The critical dependency: the quality of content

Your sales content management approach can be the best in the world, but if your content is not designed to be valuable, relevant and differentiating at each stage of the buyer journey, you won’t achieve your goals.

Customer-facing content should be designed to speak to your ideal customers, not to everyone. And that means to address their challenges that you can help them solve. In other words, feature and function driven content is not what we mean here.

Customer-facing content should be tailored to the different phases of the customer journey. For the early phases it’s important to address their challenges and to create a shared vision of success. The business impact, the approach and the solution are important here, not the features and functions. In the actual buying phase, you need more detailed, product specific content for certain buyer roles. But not early on. This is where the biggest mistakes are still made.

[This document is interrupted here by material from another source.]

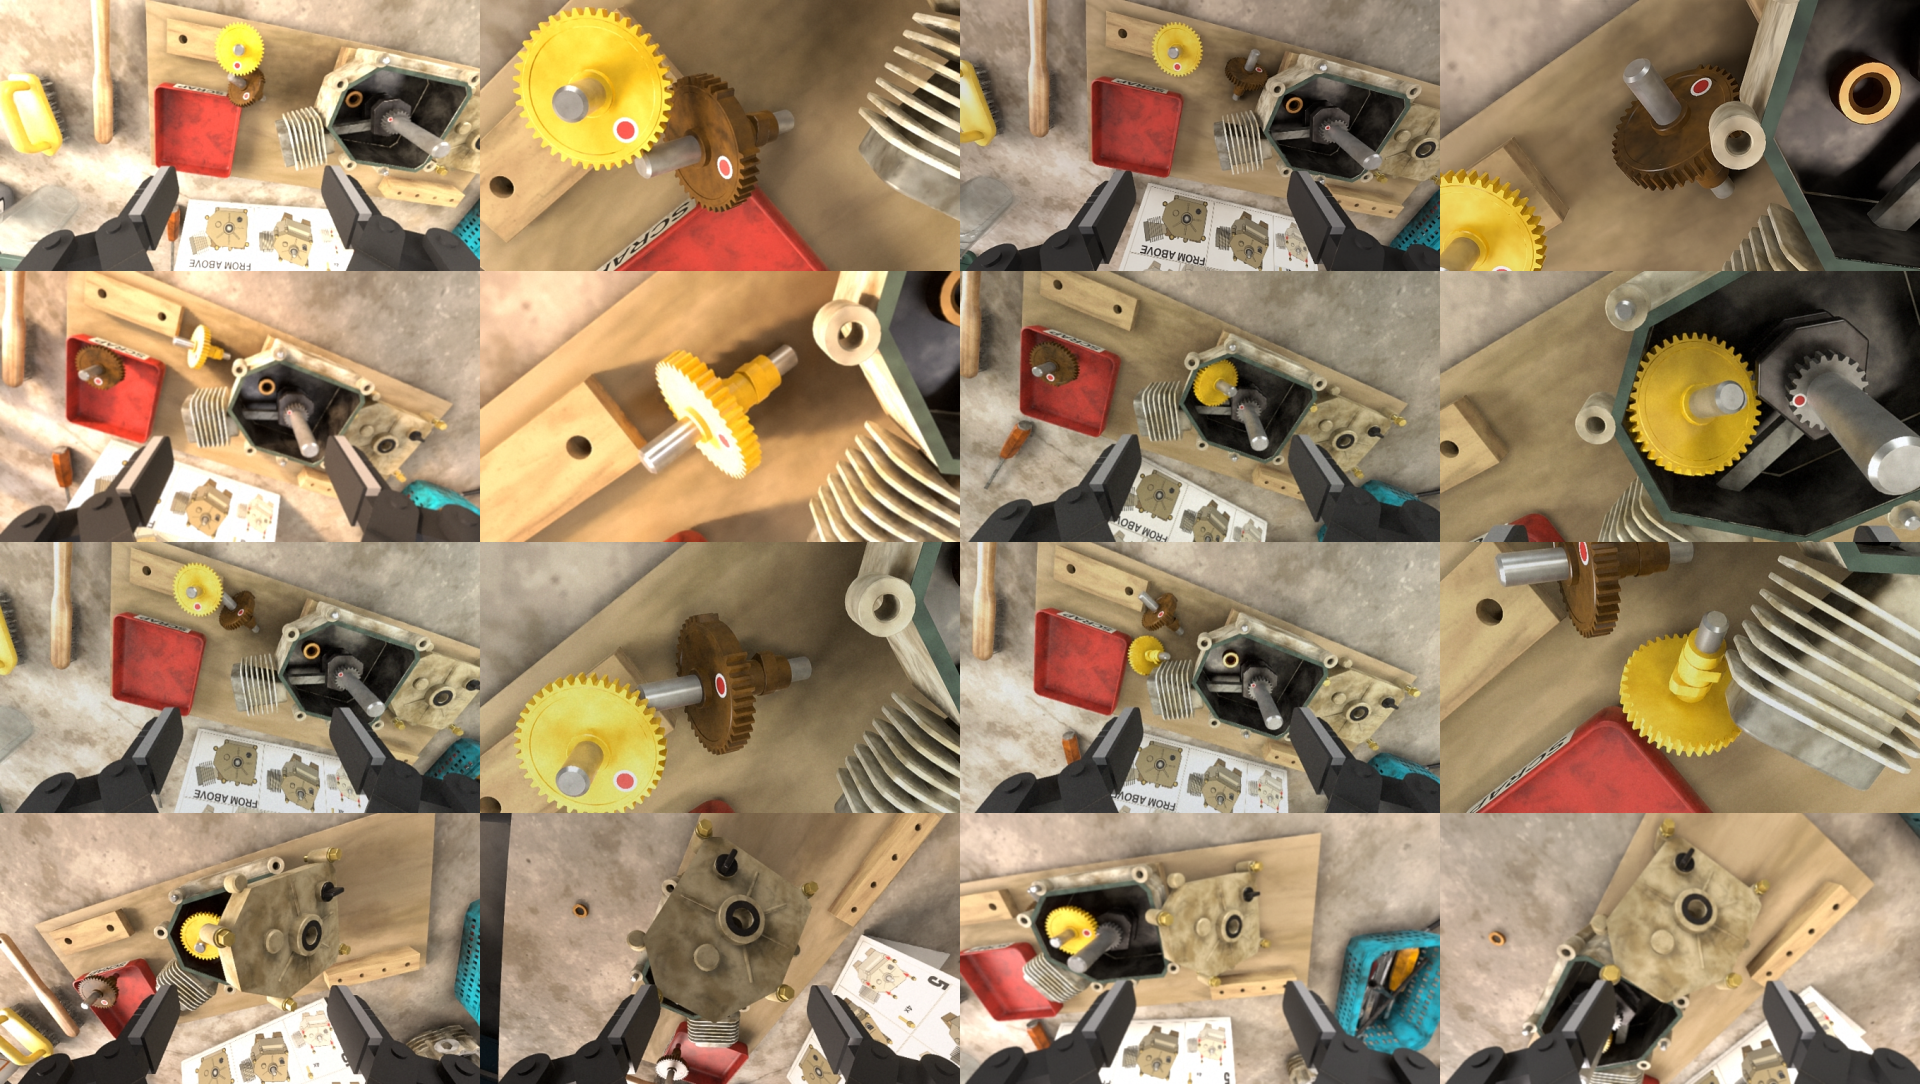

Then, the conversations are ineffective as the salesperson talks about a product to solve a problem the buyer is not even fully aware of.

*Survey demographics

Showpad conducted the 2021 Modern Selling Study, a global survey at the end of 2020. More than 400 organizations were involved in the survey that covered the US (56%), the UK (23%) and the DACH regions (21%). Organizations came from various industries such as technology, manufacturing and finance. We interviewed sales (45%), marketing (38%) and enablement roles (17%). And also at a hierarchical level, our study participants covered practitioners (20%), manager and director level roles (63%) and executives (18%).